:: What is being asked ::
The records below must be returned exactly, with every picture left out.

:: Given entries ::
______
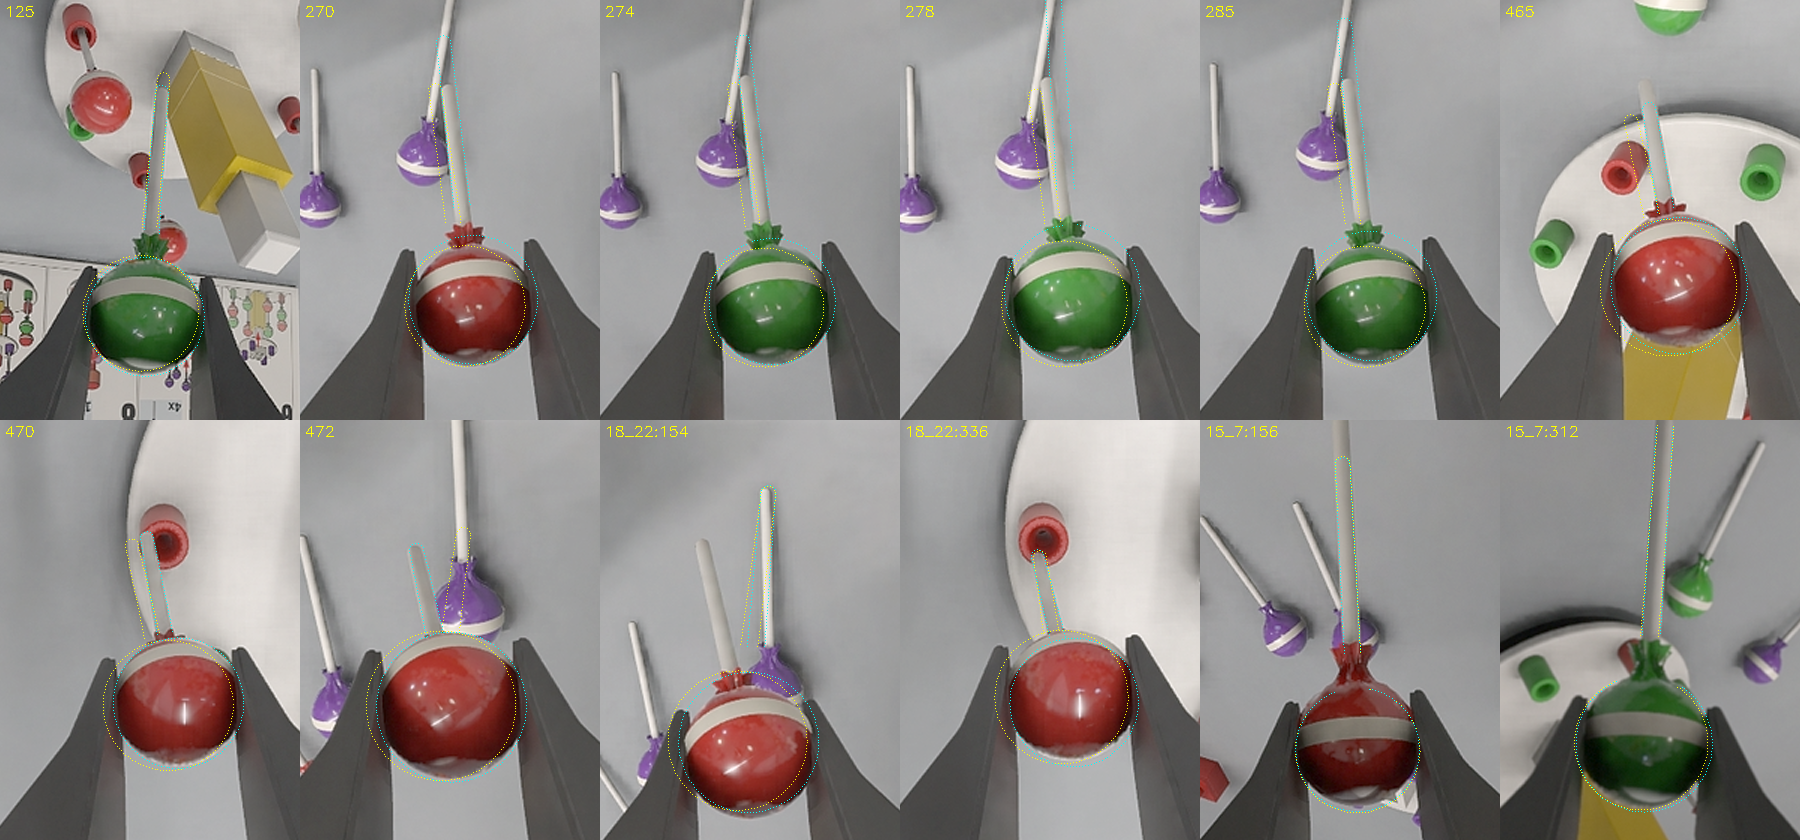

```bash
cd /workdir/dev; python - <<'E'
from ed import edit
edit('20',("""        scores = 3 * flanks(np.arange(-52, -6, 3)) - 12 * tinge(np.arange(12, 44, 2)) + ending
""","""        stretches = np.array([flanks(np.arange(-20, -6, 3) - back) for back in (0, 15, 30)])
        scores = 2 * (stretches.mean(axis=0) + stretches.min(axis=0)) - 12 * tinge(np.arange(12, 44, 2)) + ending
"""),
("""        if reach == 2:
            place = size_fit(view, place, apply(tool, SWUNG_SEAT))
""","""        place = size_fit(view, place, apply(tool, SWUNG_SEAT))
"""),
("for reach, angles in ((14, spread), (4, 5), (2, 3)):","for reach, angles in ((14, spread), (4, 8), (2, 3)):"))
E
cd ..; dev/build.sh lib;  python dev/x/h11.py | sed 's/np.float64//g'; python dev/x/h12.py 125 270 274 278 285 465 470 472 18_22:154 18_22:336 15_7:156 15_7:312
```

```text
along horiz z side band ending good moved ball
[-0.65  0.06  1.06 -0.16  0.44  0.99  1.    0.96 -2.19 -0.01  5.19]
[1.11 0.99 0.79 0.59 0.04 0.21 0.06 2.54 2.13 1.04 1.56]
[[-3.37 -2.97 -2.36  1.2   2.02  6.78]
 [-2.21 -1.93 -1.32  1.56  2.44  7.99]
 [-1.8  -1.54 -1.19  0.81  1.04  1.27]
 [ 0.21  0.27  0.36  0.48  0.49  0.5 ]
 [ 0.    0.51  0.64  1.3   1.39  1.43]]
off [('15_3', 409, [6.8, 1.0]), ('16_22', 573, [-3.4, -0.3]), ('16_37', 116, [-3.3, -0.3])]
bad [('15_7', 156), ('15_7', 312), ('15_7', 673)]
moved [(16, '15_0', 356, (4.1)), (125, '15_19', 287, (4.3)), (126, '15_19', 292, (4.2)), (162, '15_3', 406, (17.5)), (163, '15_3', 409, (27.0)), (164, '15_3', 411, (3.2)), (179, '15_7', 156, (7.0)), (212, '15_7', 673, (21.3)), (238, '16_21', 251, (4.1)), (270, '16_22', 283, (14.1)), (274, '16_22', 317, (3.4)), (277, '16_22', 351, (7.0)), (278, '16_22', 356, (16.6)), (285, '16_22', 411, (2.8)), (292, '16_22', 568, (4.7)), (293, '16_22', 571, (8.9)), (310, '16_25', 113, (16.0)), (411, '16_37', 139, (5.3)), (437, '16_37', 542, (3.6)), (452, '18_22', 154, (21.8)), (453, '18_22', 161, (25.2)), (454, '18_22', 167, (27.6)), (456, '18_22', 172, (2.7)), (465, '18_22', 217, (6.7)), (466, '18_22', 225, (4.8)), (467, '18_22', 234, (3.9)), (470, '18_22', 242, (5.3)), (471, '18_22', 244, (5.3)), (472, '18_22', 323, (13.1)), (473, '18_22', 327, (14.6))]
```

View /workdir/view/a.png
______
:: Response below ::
```bash
cd /workdir/dev; python - <<'E'
from ed import edit
edit('20',("""        scores = 3 * flanks(np.arange(-52, -6, 3)) - 12 * tinge(np.arange(12, 44, 2)) + ending
""","""        stretches = np.array([flanks(np.arange(-20, -6, 3) - back) for back in (0, 15, 30)])
        scores = 2 * (stretches.mean(axis=0) + stretches.min(axis=0)) - 12 * tinge(np.arange(12, 44, 2)) + ending
"""),
("""        if reach == 2:
            place = size_fit(view, place, apply(tool, SWUNG_SEAT))
""","""        place = size_fit(view, place, apply(tool, SWUNG_SEAT))
"""),
("for reach, angles in ((14, spread), (4, 5), (2, 3)):","for reach, angles in ((14, spread), (4, 8), (2, 3)):"))
E
cd ..; dev/build.sh lib;  python dev/x/h11.py | sed 's/np.float64//g'; python dev/x/h12.py 125 270 274 278 285 465 470 472 18_22:154 18_22:336 15_7:156 15_7:312
```

```text
along horiz z side band ending good moved ball
[-0.65  0.06  1.06 -0.16  0.44  0.99  1.    0.96 -2.19 -0.01  5.19]
[1.11 0.99 0.79 0.59 0.04 0.21 0.06 2.54 2.13 1.04 1.56]
[[-3.37 -2.97 -2.36  1.2   2.02  6.78]
 [-2.21 -1.93 -1.32  1.56  2.44  7.99]
 [-1.8  -1.54 -1.19  0.81  1.04  1.27]
 [ 0.21  0.27  0.36  0.48  0.49  0.5 ]
 [ 0.    0.51  0.64  1.3   1.39  1.43]]
off [('15_3', 409, [6.8, 1.0]), ('16_22', 573, [-3.4, -0.3]), ('16_37', 116, [-3.3, -0.3])]
bad [('15_7', 156), ('15_7', 312), ('15_7', 673)]
moved [(16, '15_0', 356, (4.1)), (125, '15_19', 287, (4.3)), (126, '15_19', 292, (4.2)), (162, '15_3', 406, (17.5)), (163, '15_3', 409, (27.0)), (164, '15_3', 411, (3.2)), (179, '15_7', 156, (7.0)), (212, '15_7', 673, (21.3)), (238, '16_21', 251, (4.1)), (270, '16_22', 283, (14.1)), (274, '16_22', 317, (3.4)), (277, '16_22', 351, (7.0)), (278, '16_22', 356, (16.6)), (285, '16_22', 411, (2.8)), (292, '16_22', 568, (4.7)), (293, '16_22', 571, (8.9)), (310, '16_25', 113, (16.0)), (411, '16_37', 139, (5.3)), (437, '16_37', 542, (3.6)), (452, '18_22', 154, (21.8)), (453, '18_22', 161, (25.2)), (454, '18_22', 167, (27.6)), (456, '18_22', 172, (2.7)), (465, '18_22', 217, (6.7)), (466, '18_22', 225, (4.8)), (467, '18_22', 234, (3.9)), (470, '18_22', 242, (5.3)), (471, '18_22', 244, (5.3)), (472, '18_22', 323, (13.1)), (473, '18_22', 327, (14.6))]
```

View /workdir/view/a.png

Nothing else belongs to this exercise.